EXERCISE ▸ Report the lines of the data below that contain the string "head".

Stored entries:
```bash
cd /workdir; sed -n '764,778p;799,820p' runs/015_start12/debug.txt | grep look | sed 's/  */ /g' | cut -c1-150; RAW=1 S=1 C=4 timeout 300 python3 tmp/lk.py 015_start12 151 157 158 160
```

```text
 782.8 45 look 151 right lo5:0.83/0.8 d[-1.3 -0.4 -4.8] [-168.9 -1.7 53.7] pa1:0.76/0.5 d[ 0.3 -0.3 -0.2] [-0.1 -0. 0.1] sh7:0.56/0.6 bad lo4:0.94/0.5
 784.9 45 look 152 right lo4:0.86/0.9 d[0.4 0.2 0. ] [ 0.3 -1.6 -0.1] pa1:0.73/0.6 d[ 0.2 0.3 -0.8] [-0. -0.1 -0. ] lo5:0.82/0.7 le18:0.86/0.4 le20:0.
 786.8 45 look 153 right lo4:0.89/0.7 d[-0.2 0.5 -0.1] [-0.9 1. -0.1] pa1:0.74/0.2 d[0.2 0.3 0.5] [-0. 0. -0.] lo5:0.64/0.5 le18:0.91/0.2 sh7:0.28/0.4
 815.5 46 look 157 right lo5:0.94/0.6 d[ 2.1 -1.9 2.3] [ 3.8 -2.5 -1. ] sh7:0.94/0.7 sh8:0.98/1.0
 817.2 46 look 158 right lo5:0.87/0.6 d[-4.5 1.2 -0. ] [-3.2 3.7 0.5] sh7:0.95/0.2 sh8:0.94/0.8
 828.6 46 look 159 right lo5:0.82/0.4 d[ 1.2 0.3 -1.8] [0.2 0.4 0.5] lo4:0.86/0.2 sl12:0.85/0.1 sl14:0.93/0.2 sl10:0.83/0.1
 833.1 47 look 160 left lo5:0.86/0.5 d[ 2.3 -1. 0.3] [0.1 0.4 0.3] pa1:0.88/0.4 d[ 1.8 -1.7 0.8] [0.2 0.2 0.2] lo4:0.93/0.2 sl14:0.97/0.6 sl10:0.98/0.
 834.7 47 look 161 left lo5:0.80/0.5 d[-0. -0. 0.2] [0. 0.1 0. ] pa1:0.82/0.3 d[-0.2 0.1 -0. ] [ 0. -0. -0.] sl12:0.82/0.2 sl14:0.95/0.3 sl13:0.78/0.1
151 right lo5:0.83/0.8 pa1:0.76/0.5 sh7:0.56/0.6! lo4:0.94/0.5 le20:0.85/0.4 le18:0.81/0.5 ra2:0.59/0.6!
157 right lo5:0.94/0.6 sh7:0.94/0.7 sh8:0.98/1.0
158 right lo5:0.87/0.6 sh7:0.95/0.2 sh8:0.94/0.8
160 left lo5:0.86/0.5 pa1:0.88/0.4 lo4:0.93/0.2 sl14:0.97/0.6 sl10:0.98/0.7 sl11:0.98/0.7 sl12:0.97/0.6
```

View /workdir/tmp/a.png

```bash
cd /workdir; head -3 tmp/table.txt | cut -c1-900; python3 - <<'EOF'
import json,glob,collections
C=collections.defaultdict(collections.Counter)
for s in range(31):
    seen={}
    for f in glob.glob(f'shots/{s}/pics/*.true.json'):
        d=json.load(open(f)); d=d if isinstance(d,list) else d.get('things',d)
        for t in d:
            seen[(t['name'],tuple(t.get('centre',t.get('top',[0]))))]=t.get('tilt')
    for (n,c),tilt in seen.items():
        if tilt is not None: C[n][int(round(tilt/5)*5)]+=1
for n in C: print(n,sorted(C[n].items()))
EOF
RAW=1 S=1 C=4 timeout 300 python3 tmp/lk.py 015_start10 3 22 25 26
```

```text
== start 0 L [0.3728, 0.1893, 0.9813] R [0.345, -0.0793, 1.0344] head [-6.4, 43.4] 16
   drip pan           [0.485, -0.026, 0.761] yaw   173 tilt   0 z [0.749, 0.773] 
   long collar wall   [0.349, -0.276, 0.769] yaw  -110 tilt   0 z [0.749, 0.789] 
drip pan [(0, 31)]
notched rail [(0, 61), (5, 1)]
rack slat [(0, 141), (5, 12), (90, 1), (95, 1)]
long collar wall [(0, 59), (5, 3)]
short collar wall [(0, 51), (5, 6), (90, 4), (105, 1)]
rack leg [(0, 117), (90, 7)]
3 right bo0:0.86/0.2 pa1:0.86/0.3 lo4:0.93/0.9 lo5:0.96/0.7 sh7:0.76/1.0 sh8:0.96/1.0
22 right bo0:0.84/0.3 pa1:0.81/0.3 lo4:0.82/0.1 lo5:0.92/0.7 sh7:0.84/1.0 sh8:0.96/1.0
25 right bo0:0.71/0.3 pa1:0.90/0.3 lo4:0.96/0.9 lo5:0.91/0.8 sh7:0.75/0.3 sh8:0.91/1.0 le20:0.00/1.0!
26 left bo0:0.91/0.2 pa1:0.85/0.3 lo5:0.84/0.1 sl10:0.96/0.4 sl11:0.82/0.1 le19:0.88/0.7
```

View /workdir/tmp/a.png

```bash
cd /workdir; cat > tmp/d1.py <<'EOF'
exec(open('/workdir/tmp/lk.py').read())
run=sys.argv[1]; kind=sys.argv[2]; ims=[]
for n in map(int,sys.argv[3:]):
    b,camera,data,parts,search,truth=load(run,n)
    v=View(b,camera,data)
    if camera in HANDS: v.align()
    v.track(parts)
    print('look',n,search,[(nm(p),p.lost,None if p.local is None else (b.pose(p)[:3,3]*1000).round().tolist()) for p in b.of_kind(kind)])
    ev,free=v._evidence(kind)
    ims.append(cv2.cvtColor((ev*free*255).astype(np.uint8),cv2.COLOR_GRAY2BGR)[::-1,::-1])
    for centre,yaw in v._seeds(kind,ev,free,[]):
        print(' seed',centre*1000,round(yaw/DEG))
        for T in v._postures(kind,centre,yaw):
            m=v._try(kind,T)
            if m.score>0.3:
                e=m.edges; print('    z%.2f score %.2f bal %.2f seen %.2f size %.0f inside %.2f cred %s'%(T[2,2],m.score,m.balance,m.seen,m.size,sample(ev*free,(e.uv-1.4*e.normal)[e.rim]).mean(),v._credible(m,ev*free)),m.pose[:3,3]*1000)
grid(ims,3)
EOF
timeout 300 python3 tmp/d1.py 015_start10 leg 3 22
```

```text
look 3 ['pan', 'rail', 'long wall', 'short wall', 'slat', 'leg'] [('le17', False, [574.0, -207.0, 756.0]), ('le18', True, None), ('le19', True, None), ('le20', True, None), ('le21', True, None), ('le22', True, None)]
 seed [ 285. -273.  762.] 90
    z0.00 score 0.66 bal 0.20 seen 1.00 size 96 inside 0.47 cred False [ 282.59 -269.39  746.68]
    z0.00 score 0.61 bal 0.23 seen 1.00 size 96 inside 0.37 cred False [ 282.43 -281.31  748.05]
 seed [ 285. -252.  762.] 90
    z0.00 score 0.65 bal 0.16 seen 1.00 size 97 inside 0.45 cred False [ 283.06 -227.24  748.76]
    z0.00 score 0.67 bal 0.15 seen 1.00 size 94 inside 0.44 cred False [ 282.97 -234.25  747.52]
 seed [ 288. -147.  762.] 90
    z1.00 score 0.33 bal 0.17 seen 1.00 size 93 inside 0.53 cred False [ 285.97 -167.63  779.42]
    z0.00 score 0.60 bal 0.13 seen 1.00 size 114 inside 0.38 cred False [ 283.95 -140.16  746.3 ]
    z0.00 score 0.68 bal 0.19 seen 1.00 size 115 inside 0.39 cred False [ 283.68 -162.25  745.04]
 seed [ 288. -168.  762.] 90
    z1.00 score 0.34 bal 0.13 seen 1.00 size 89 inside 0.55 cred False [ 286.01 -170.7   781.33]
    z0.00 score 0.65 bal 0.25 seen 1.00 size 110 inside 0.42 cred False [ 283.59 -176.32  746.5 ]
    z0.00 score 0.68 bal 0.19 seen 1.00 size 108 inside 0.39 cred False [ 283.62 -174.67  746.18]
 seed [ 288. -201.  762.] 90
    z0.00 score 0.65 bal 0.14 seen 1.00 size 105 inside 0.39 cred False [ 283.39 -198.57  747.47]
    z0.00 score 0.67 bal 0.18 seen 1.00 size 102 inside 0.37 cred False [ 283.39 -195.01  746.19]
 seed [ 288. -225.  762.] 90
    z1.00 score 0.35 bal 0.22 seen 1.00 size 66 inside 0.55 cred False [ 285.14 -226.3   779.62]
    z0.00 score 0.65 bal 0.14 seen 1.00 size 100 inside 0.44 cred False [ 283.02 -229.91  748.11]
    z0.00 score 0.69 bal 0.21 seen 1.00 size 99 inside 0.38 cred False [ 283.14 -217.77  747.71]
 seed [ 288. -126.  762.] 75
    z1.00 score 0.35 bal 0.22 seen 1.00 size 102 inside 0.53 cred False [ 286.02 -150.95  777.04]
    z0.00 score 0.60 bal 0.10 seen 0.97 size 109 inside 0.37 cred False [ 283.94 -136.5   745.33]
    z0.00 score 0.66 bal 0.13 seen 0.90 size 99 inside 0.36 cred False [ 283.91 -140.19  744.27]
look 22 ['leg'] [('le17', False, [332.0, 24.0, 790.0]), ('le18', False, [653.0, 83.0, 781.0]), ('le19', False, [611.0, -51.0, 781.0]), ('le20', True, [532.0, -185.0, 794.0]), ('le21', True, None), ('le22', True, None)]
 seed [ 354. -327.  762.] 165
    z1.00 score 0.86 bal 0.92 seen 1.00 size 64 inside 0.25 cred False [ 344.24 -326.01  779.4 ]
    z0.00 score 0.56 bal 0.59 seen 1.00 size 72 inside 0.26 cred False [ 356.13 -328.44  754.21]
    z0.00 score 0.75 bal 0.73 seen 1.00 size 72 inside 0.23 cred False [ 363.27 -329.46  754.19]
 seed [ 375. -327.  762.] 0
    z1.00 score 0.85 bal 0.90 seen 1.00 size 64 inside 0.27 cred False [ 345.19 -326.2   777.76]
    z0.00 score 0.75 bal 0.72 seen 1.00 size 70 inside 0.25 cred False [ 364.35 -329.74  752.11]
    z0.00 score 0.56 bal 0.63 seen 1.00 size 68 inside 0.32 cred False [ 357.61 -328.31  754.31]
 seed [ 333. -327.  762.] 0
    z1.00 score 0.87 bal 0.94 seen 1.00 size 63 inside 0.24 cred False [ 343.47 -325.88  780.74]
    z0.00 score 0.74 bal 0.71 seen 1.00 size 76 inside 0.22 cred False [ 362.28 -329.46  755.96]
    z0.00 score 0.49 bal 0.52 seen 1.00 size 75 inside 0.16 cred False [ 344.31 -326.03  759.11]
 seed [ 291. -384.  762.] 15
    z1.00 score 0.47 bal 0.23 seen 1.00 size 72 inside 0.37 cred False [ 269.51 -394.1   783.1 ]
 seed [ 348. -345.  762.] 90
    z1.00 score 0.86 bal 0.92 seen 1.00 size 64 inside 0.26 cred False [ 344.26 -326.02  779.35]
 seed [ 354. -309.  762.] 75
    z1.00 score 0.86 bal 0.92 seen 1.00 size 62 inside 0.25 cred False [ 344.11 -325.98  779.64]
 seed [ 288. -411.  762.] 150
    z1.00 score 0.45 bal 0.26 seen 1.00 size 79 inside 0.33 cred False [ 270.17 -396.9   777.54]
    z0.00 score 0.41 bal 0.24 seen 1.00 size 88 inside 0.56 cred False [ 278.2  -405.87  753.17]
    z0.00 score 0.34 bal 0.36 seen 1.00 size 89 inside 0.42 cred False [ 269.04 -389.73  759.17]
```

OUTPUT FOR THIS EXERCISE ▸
cd /workdir; head -3 tmp/table.txt | cut -c1-900; python3 - <<'EOF'
== start 0 L [0.3728, 0.1893, 0.9813] R [0.345, -0.0793, 1.0344] head [-6.4, 43.4] 16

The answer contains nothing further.